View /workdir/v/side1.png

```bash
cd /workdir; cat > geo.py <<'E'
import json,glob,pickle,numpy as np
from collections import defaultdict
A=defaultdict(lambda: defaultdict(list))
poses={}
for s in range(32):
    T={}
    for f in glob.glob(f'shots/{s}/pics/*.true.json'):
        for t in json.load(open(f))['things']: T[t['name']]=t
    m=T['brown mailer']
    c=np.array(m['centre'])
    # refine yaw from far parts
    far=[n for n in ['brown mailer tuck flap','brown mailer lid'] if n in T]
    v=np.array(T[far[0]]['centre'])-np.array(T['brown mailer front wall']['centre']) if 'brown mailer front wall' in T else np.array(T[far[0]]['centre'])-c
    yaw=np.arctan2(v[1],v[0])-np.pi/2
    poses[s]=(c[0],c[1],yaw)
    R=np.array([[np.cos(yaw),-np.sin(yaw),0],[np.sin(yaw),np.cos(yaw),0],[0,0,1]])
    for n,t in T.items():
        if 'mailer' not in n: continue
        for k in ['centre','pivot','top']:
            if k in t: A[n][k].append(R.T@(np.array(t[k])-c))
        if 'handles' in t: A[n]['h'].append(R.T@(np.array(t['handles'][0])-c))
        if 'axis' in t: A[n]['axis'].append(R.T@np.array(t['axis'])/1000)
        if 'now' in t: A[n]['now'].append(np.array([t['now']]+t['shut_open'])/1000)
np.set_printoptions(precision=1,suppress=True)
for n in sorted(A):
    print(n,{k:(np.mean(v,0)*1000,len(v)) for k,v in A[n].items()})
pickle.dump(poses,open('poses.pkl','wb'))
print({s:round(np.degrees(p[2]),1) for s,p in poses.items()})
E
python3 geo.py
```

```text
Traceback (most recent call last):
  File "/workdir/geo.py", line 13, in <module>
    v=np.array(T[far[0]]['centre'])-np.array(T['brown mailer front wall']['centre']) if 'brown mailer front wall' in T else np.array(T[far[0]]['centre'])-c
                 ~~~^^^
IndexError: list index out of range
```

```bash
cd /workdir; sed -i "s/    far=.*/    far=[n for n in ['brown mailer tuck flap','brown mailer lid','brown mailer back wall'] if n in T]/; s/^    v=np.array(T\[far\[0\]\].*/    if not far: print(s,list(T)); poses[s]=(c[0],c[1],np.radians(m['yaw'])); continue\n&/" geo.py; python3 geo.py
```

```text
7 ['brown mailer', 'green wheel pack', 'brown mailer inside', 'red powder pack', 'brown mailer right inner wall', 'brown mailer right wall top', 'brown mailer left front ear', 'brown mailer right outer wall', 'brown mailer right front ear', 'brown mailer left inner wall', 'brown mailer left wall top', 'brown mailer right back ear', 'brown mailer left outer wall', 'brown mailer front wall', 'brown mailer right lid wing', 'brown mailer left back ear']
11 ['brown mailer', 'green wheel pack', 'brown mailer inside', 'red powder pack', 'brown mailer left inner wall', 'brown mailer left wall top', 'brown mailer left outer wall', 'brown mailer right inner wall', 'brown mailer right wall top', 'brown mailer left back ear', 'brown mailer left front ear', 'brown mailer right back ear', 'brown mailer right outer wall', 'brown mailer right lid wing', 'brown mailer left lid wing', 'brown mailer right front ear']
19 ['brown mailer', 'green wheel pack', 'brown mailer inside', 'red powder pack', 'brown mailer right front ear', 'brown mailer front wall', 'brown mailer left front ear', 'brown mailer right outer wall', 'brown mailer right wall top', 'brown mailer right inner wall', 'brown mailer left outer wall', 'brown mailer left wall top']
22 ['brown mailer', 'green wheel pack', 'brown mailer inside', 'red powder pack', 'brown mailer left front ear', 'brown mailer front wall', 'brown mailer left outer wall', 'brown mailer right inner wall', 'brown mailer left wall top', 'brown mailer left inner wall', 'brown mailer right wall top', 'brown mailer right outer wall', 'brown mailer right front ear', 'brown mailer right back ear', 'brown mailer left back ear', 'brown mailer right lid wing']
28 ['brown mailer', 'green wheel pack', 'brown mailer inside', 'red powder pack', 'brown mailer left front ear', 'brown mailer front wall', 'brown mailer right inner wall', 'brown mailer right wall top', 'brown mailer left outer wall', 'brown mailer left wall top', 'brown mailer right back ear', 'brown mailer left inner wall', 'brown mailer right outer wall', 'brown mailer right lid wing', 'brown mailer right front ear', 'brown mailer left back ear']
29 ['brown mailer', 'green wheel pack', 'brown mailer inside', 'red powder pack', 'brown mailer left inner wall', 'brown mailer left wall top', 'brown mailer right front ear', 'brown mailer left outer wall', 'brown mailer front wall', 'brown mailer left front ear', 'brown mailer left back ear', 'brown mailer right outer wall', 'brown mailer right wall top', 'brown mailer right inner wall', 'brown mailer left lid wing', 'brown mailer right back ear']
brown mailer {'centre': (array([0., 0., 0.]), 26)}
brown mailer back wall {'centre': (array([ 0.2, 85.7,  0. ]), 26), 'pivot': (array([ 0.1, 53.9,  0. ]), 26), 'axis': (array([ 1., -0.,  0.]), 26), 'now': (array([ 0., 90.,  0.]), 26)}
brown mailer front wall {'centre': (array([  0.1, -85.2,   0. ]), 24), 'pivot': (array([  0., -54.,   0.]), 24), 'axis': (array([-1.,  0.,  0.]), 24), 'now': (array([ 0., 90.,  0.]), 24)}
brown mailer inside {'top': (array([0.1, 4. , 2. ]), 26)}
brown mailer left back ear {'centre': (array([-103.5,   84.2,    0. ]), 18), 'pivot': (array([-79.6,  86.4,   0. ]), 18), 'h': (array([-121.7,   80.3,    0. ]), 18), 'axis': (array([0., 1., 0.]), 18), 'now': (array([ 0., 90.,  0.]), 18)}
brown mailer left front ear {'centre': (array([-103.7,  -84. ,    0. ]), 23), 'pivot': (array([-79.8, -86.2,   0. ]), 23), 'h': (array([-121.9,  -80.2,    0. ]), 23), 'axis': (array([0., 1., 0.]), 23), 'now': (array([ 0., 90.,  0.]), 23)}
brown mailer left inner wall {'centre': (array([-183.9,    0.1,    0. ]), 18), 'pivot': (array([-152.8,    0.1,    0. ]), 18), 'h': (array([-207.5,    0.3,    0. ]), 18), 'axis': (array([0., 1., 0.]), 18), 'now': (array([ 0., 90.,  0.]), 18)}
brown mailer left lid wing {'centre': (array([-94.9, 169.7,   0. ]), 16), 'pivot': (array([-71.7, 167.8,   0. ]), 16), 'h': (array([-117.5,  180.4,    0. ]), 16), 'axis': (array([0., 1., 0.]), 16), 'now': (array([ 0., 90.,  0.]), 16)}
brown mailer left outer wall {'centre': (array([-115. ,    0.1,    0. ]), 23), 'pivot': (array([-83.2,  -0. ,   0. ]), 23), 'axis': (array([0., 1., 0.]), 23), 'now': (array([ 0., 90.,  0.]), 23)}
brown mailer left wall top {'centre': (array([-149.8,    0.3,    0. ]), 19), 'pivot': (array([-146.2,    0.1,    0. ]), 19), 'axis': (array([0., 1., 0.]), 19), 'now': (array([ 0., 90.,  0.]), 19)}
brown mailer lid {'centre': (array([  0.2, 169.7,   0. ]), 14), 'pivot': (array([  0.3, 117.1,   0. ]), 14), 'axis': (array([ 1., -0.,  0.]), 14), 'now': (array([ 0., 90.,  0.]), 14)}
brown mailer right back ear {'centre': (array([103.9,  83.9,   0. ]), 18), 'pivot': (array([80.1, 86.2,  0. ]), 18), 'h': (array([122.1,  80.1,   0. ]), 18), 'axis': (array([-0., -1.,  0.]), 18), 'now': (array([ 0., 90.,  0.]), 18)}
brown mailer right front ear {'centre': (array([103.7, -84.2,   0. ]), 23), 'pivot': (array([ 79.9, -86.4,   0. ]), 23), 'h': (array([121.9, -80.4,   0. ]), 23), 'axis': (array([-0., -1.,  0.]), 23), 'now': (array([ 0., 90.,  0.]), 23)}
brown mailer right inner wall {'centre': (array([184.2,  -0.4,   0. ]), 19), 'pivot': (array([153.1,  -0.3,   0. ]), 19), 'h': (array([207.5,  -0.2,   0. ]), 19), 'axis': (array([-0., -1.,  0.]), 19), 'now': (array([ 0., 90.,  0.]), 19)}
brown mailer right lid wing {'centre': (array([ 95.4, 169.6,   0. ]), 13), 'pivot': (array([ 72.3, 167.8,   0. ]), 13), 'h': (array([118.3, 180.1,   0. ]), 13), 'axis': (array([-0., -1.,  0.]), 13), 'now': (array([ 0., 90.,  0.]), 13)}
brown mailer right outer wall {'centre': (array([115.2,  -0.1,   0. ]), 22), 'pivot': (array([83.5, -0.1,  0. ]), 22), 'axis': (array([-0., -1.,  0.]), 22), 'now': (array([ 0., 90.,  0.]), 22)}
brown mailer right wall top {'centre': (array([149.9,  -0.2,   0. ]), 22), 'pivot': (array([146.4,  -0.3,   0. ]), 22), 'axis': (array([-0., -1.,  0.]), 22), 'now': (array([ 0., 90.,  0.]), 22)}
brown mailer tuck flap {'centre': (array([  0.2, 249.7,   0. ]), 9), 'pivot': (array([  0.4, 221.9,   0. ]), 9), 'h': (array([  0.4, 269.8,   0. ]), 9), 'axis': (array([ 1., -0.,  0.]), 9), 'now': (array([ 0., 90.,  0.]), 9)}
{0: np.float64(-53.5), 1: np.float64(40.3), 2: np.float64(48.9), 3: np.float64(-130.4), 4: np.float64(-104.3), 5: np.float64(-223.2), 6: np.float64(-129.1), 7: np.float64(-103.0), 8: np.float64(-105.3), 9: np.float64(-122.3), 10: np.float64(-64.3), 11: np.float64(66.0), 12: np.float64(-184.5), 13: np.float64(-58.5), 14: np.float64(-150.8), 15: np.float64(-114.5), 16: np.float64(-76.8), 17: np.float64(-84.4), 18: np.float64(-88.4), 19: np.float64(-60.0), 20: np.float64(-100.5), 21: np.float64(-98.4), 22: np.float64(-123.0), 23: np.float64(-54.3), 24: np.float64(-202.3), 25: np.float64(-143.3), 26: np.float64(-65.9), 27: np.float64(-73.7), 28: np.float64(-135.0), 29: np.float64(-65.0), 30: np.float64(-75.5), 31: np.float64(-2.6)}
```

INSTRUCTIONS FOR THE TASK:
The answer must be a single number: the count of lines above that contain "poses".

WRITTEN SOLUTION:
5